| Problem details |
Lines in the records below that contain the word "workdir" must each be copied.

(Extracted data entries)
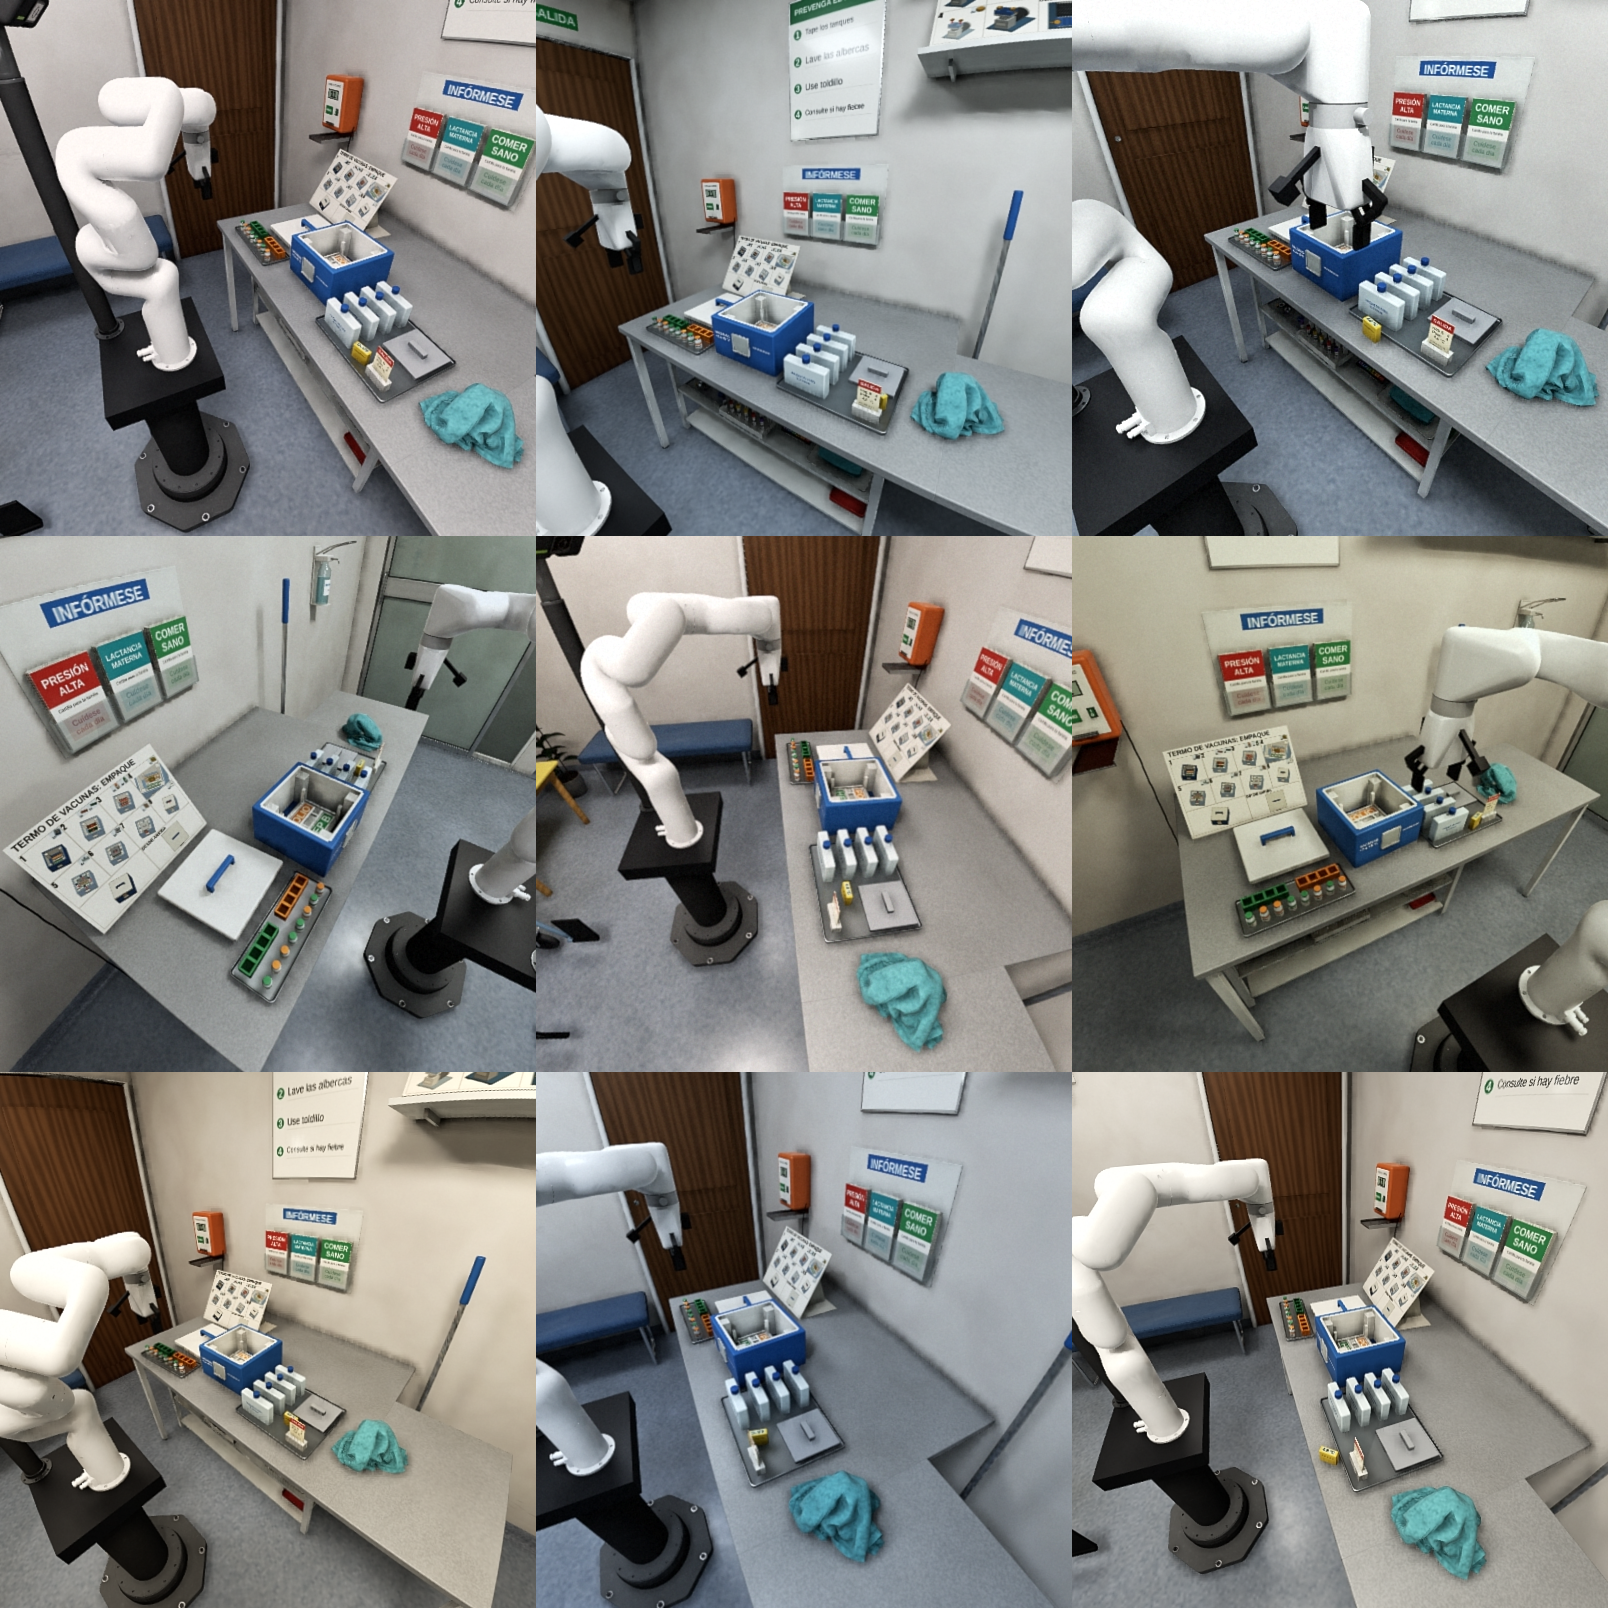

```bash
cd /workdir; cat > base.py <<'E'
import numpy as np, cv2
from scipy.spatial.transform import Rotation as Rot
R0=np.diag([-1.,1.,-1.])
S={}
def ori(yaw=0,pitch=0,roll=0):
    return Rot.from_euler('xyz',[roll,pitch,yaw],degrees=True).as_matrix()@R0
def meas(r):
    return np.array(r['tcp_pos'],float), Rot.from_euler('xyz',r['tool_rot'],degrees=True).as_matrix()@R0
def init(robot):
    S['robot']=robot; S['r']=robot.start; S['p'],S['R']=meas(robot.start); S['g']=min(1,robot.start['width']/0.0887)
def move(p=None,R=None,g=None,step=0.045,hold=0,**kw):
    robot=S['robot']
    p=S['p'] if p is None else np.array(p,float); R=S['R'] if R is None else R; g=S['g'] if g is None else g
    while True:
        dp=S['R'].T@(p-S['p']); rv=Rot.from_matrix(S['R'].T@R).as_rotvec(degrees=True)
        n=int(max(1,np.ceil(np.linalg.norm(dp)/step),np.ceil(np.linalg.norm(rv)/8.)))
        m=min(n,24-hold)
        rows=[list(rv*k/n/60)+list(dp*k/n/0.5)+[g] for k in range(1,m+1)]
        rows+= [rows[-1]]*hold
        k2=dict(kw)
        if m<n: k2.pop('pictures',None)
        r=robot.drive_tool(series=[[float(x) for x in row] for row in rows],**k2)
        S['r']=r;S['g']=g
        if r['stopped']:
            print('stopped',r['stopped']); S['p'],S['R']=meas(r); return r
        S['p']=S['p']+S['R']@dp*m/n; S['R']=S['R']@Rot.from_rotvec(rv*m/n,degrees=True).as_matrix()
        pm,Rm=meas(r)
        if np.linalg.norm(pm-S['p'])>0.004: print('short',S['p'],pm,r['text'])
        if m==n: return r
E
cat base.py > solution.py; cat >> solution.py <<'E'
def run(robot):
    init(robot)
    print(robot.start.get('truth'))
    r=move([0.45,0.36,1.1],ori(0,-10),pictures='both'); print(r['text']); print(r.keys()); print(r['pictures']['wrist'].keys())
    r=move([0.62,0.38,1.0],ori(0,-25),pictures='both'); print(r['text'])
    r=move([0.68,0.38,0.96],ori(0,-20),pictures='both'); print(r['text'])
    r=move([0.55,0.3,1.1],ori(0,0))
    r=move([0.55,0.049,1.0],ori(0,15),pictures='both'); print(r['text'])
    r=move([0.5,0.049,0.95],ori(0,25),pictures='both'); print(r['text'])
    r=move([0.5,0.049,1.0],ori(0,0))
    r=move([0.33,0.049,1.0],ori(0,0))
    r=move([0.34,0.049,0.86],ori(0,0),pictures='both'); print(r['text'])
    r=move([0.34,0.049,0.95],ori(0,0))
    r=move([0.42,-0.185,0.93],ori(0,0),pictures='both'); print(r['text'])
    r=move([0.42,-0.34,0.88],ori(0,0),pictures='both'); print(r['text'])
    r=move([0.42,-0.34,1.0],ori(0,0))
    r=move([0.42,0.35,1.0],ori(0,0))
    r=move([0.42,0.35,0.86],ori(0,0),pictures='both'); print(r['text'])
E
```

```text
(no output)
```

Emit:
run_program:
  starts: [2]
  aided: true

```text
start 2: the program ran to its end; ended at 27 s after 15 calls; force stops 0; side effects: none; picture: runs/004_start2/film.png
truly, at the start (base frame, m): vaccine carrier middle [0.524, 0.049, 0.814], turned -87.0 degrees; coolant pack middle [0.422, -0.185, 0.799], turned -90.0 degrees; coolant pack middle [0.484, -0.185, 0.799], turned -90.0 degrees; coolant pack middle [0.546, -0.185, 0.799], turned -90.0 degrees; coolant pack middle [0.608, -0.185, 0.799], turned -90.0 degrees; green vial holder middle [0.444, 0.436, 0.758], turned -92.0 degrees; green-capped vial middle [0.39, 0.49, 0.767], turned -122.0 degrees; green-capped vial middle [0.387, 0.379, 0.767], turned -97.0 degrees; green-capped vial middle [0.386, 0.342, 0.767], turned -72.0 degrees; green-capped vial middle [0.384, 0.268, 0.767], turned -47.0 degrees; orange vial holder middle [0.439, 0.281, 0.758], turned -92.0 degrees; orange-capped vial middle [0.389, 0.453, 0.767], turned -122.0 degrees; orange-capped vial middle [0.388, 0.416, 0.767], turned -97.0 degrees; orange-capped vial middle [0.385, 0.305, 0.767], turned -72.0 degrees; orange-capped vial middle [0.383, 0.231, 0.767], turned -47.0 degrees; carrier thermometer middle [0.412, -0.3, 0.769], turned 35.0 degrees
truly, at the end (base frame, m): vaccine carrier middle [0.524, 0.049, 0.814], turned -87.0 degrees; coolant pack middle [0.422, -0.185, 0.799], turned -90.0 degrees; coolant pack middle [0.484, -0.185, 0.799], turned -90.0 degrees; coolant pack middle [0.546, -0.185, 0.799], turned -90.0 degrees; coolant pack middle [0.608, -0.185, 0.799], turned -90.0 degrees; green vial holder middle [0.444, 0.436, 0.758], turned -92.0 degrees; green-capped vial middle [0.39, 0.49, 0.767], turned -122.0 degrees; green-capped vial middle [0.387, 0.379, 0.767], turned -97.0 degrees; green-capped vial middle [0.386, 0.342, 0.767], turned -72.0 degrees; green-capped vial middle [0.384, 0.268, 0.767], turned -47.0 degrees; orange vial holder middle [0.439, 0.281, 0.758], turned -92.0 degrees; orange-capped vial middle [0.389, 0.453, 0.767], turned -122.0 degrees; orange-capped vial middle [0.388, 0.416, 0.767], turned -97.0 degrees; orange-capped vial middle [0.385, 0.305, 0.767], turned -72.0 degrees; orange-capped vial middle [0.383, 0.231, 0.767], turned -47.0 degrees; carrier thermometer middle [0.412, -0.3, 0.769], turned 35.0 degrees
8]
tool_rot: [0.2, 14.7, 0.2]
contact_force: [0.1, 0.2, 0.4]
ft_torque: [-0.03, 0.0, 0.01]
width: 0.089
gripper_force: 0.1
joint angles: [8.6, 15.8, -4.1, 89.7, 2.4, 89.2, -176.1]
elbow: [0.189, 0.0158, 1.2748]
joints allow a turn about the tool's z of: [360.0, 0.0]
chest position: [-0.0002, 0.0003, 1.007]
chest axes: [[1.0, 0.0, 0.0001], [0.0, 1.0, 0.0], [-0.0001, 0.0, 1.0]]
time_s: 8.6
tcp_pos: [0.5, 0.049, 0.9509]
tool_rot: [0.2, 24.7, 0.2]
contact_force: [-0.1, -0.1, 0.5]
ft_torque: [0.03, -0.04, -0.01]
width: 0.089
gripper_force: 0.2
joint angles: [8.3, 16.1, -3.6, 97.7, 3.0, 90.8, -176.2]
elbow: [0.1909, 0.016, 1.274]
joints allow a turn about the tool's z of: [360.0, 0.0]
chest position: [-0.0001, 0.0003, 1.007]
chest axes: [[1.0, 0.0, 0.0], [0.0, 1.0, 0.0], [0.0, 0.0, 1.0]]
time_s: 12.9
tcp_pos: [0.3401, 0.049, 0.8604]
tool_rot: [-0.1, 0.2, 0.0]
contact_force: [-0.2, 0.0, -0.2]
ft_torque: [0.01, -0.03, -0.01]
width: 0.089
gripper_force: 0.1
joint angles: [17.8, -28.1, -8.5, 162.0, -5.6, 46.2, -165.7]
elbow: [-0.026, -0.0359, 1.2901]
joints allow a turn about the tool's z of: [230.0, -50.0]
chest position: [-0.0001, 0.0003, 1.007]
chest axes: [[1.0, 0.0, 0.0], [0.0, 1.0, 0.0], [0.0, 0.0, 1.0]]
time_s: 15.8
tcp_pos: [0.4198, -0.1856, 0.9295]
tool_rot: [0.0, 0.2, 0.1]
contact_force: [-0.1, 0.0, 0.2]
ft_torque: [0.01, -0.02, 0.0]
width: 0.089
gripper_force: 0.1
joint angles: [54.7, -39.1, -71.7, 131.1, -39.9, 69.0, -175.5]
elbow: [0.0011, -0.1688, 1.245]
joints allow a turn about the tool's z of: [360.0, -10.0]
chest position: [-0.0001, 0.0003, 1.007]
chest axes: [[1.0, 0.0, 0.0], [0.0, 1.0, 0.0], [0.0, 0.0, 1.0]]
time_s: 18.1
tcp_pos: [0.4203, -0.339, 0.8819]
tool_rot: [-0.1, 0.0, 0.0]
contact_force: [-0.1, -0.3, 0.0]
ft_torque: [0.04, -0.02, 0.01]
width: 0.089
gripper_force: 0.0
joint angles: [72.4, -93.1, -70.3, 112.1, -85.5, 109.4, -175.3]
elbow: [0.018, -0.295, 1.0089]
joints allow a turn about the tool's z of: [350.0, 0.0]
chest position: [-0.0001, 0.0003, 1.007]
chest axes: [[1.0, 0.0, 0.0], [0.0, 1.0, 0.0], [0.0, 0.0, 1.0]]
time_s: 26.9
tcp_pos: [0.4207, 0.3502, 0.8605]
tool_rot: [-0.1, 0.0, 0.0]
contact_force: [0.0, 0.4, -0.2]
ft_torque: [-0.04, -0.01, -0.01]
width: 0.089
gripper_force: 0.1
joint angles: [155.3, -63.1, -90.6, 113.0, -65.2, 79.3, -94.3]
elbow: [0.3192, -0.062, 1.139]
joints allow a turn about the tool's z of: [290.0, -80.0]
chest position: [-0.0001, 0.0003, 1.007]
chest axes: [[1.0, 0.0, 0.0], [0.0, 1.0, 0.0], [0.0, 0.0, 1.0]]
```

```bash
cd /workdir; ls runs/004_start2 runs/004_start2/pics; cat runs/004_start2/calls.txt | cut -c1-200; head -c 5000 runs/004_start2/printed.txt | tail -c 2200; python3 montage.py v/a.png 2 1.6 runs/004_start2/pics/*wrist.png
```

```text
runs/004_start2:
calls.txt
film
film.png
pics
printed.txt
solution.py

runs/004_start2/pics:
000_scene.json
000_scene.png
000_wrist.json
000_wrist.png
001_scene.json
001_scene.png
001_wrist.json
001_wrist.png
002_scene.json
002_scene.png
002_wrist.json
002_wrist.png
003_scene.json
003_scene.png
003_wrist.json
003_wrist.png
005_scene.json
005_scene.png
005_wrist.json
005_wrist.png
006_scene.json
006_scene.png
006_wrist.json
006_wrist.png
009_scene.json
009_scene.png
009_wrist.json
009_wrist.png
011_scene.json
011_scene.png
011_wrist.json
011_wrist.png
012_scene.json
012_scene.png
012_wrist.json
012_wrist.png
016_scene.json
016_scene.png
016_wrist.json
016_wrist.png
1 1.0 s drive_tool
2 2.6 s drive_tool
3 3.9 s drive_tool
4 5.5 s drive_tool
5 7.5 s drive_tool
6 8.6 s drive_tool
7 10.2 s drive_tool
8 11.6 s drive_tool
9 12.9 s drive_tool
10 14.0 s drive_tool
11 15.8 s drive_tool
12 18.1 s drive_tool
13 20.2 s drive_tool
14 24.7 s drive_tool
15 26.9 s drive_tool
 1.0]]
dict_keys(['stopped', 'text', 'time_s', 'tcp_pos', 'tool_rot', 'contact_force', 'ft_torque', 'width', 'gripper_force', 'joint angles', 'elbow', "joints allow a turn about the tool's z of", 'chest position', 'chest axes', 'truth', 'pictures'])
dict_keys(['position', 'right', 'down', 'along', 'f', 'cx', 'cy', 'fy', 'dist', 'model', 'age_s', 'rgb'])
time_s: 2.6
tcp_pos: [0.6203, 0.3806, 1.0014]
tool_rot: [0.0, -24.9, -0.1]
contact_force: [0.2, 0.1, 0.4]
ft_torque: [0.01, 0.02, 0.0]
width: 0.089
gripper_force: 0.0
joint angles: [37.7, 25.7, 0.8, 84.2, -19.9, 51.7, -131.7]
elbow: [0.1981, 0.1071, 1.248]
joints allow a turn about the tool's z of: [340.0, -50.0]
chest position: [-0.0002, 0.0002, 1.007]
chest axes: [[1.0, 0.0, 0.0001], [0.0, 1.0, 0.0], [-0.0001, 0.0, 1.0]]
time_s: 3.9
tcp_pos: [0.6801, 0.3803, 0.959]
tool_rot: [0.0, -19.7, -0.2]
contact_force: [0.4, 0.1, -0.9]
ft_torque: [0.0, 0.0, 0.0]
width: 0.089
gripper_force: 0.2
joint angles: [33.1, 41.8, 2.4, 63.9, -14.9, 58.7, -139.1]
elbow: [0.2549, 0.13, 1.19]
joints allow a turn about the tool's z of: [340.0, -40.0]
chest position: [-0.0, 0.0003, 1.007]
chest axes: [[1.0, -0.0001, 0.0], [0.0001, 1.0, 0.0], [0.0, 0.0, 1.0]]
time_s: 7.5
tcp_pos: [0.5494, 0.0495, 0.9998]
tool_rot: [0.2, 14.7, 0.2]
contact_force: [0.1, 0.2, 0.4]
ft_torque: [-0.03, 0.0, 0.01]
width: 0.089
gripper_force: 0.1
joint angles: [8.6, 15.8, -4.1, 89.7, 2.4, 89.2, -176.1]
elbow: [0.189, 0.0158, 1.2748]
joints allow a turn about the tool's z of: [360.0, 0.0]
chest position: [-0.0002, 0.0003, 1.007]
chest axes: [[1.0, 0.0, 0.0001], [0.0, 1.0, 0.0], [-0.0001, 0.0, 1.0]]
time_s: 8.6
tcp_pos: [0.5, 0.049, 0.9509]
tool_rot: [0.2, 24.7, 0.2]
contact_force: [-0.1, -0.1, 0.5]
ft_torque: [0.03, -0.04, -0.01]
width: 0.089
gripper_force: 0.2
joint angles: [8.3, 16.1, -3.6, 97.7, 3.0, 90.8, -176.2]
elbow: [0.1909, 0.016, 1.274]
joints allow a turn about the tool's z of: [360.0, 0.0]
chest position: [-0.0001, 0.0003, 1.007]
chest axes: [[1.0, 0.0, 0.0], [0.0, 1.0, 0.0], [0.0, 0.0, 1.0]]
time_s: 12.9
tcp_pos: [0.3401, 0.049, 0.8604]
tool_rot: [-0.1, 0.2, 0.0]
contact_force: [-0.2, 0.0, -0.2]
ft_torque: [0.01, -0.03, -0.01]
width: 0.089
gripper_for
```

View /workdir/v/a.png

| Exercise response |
cd /workdir; cat > base.py <<'E'
cd /workdir; ls runs/004_start2 runs/004_start2/pics; cat runs/004_start2/calls.txt | cut -c1-200; head -c 5000 runs/004_start2/printed.txt | tail -c 2200; python3 montage.py v/a.png 2 1.6 runs/004_start2/pics/*wrist.png
View /workdir/v/a.png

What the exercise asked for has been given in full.